GUT INSTINCT, or intuition, is thought of as dangerous ground as it can – and often has – lead to a discriminatory selection process. Using intuition by itself may lead to situations where we only hire people who we know or like, people who we don’t feel threatened by, who remind us of ourselves, who are exactly the same as the other people on our team, etc. In other words, your gut instinct, if not combined with more scientific data, is likely to result in hiring the person you can see yourself having a drink with or inviting to a barbecue – not necessarily the person who is the best for the job.
Though these experts are correct, it is important to note that the role of gut instinct and intuition should not be completely ignored. Instinct plays a vital role in how we make decisions and prevents us from falling into the dangerous territory of groupthink and over-analysis.
The role of the gut
Instinct is a biological function that helps us to determine danger. It is a natural subconscious response. Think of a time when you’ve met someone you just didn’t feel comfortable around, and then you later found out that person had a shady past. Your intuition was confirmed by evidence. Think of a time when you felt a little off in someone’s house, only to find out later that your host had just had a heated argument with their partner before you arrived.
This is your brain taking the temperature of a room, feeling the underlying tension and responding to it by eliciting your fight-or-flight instinct. When it comes to business decisions, it is usually our expertise, experience and knowledge that allow us to read a situation and respond to it instinctually.

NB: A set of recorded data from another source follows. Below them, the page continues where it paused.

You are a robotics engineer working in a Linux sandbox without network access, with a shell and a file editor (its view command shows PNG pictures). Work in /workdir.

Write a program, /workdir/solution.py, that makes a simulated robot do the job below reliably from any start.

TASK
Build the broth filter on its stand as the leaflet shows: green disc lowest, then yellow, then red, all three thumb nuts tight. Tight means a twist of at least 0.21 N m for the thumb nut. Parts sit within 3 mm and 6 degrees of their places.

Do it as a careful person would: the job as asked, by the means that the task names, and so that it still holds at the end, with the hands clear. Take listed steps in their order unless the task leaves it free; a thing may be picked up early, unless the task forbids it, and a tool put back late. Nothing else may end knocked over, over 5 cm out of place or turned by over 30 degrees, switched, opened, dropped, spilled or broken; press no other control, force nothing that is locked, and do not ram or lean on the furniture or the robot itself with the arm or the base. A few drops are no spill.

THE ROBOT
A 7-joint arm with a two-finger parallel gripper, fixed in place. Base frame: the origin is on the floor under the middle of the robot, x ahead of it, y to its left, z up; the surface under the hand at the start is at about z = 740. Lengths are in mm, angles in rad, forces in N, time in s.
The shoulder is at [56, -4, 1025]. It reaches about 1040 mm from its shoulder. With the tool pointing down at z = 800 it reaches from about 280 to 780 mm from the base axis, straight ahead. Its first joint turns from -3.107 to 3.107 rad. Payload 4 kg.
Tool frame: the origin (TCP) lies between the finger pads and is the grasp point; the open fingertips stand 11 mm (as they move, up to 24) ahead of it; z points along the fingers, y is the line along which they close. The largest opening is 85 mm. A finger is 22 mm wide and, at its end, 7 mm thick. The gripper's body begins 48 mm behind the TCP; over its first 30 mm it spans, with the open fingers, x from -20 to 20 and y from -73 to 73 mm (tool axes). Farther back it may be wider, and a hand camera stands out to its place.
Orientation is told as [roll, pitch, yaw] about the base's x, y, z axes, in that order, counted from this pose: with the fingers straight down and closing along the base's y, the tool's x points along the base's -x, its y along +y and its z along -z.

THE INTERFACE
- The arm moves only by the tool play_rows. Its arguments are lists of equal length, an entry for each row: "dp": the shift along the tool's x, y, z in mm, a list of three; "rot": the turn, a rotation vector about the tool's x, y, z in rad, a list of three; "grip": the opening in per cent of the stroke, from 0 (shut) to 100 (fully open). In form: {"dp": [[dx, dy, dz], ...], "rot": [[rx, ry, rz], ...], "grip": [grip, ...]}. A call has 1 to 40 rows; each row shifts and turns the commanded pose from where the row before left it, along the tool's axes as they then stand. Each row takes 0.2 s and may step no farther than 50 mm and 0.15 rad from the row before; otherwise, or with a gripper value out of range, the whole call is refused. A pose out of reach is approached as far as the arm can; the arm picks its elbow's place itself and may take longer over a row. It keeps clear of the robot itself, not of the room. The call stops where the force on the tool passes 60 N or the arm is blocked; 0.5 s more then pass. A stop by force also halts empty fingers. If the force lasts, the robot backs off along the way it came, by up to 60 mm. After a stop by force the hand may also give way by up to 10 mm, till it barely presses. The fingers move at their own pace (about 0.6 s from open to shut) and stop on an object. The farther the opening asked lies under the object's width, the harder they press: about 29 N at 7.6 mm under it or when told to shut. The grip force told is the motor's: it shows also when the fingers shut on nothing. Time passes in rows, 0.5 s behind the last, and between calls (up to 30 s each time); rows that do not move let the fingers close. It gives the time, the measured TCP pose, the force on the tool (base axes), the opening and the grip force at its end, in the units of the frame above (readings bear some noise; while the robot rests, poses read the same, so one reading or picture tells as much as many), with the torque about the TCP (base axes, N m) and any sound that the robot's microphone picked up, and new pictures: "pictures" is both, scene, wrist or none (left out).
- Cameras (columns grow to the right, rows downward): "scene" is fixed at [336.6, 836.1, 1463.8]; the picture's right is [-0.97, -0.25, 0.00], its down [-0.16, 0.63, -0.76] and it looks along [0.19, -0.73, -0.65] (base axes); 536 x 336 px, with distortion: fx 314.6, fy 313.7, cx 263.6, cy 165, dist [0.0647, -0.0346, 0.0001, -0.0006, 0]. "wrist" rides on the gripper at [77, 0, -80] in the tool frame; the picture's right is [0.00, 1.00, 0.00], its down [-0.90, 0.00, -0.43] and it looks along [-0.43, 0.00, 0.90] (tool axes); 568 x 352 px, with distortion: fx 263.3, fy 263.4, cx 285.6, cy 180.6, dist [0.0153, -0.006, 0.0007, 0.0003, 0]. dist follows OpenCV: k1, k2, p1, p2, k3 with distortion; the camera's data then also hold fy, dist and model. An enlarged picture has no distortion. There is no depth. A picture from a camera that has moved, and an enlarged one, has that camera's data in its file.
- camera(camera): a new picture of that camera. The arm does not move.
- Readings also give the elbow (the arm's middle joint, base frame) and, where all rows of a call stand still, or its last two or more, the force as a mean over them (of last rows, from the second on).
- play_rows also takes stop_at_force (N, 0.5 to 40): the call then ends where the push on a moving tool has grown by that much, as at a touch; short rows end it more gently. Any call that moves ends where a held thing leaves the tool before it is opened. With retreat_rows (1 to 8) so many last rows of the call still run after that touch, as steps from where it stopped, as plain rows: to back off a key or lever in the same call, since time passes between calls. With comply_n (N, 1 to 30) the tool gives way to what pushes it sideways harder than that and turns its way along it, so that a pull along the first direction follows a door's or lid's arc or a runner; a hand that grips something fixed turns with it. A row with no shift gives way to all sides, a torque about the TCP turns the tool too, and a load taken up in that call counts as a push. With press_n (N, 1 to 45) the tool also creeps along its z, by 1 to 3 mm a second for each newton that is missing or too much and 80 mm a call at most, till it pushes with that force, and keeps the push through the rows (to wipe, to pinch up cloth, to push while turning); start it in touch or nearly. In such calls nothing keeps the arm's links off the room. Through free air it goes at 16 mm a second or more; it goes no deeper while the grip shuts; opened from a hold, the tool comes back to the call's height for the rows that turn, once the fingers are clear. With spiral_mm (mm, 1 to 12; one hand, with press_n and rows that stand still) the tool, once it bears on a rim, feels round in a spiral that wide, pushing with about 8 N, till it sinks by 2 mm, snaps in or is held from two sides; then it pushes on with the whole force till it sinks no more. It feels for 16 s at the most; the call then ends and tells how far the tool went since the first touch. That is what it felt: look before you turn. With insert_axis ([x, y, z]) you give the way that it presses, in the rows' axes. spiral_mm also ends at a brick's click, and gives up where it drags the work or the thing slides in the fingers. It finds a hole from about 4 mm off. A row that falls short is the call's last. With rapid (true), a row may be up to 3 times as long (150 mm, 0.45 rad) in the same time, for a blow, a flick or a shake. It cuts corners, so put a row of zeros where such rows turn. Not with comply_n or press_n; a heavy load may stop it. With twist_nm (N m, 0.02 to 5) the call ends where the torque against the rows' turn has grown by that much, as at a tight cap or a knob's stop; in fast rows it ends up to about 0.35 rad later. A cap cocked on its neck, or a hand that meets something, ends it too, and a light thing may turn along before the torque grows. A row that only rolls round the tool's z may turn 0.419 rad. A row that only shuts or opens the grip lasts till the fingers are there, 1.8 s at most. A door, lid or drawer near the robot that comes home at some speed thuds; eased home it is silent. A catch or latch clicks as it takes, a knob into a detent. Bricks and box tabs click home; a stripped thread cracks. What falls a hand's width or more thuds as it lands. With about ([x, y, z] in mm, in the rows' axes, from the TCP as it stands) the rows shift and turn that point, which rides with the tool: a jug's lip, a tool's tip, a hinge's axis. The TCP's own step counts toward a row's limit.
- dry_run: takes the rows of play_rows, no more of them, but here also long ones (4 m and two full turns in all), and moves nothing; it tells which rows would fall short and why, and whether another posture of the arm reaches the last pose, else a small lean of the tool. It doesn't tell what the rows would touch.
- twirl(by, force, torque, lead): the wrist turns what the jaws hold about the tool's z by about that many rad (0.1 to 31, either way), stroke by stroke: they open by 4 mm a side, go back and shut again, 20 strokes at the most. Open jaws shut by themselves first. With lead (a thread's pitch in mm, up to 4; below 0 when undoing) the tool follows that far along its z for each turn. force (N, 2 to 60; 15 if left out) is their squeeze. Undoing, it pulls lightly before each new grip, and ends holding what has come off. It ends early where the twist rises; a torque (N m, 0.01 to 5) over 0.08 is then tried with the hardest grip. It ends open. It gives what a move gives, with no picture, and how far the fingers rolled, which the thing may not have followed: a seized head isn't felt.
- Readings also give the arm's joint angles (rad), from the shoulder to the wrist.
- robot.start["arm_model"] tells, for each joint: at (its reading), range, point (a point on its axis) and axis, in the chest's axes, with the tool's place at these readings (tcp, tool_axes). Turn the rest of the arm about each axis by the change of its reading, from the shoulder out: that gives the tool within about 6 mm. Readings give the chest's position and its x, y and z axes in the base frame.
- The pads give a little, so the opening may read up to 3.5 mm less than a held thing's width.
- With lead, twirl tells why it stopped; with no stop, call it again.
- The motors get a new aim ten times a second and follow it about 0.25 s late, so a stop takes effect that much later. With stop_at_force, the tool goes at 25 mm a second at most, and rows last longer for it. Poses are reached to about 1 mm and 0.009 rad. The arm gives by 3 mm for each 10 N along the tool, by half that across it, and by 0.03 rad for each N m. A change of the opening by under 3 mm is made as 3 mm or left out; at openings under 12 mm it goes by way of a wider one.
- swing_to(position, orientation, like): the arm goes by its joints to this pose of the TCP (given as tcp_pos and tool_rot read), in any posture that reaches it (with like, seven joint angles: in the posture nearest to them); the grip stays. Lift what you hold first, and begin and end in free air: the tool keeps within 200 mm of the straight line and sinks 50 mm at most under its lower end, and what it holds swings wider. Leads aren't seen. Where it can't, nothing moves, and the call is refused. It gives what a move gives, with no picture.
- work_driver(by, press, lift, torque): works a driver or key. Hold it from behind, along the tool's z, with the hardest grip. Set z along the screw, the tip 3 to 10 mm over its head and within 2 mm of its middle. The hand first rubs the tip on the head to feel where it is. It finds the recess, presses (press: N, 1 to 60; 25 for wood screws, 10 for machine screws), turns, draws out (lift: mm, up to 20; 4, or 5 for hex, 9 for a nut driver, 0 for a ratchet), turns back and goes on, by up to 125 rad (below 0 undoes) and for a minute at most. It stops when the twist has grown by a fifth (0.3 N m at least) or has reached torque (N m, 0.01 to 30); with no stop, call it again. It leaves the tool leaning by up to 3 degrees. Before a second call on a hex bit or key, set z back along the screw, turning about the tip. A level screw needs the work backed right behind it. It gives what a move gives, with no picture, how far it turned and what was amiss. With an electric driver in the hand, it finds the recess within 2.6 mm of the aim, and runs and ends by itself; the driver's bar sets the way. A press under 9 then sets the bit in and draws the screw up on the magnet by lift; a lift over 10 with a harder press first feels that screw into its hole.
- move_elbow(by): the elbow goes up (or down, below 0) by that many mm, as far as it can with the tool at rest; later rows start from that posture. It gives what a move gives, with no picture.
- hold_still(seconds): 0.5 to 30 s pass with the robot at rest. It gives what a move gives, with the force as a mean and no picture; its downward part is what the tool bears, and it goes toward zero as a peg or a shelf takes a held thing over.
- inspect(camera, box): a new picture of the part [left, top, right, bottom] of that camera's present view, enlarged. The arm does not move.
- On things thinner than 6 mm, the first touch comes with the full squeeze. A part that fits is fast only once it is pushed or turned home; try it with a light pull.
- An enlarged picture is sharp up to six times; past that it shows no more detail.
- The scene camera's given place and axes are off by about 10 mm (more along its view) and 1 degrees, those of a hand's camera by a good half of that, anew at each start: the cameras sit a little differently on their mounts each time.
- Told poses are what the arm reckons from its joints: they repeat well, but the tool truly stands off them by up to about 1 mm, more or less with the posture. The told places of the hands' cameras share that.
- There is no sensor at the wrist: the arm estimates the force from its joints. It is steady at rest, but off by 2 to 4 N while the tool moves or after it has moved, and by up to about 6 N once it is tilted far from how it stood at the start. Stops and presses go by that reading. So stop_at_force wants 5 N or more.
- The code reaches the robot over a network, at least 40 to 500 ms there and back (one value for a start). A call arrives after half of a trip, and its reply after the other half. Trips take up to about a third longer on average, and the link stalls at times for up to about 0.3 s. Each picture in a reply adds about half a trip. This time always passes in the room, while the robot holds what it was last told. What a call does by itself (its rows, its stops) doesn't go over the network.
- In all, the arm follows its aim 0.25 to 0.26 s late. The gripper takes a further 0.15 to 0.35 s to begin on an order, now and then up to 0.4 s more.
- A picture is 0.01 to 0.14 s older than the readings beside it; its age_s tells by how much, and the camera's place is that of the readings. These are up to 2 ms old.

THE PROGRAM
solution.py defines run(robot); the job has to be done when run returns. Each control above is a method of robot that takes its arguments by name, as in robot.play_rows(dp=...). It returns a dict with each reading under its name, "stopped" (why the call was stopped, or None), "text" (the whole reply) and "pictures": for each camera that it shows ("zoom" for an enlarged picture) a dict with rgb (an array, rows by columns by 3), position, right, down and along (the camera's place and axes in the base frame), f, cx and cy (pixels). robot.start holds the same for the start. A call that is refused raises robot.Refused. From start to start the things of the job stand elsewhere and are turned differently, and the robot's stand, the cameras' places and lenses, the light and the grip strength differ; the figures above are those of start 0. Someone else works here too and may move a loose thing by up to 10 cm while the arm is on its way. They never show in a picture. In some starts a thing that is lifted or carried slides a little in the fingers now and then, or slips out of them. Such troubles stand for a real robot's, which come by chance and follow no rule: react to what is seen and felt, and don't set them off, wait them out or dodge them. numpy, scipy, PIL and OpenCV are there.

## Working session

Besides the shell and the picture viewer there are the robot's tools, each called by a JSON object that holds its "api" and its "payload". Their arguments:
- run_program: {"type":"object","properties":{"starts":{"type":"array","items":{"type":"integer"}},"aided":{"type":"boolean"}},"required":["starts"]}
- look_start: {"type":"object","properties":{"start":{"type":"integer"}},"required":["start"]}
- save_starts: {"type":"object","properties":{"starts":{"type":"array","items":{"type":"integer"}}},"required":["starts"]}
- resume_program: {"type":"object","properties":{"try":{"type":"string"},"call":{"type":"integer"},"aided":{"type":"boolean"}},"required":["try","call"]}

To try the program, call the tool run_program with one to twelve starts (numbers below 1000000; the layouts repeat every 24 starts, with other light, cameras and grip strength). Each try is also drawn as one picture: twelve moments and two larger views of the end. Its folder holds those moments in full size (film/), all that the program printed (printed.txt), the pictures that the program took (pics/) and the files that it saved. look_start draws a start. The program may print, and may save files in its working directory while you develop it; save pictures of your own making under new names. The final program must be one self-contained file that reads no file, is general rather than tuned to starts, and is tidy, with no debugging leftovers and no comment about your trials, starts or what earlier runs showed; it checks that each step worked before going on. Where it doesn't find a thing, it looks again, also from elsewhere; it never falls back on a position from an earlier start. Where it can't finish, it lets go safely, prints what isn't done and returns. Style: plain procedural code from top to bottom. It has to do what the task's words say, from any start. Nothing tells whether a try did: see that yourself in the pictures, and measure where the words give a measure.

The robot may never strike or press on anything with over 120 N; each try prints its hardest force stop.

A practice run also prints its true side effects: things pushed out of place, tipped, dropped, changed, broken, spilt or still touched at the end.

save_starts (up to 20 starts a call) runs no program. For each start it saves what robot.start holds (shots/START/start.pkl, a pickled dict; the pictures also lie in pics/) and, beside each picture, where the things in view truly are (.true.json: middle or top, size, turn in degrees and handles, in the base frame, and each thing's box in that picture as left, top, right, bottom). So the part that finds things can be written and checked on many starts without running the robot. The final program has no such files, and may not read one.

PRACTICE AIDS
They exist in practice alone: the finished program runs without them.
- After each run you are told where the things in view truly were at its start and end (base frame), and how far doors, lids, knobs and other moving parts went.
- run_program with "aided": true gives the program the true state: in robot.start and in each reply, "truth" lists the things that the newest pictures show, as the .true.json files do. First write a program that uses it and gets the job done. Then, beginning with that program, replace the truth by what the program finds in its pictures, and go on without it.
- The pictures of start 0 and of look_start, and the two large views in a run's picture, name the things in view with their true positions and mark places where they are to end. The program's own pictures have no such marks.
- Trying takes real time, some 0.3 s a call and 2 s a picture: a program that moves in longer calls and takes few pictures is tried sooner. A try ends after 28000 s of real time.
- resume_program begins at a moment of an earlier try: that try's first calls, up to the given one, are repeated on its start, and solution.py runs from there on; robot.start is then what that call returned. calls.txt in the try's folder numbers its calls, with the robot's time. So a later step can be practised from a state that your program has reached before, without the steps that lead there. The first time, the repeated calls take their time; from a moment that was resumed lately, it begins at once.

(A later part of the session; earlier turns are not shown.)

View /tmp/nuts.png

So, why are we ignoring our instincts in business today?
When it comes to business decisions, the fear-of-failure mindset has permeated organizations at all levels and in all industries as a not-so-surprising side effect of having gone through a global financial crisis. It makes sense that after a period of economic instability, businesses will be cautious in their strategy, and business leaders will be apprehensive when making decisions.
However, we all know that this kind of fear-based thinking is the major obstacle to innovation and can have a big impact on the hiring decisions of a business. Because of this fear, businesses are relying heavily on groupthink and committees. Management will call meetings, send group emails, request more research and stall for more time, rather than taking the perceived risk of making a decision. Many executives don’t want to be the one to make the final call in case things go pear-shaped. We like to call this ‘analysis paralysis,’ and it has become rampant in hiring decisions. Increasingly, recruitment within businesses is being stalled by elongated processes that include numerous rounds of interviews, background checks, psychometric assessments, case studies, an increasing amount of reference checks and then a long waiting game where all the data is analyzed but a final decision is still not made. While this is happening, the talented prospects who went through this arduous process have gone on to find other opportunities.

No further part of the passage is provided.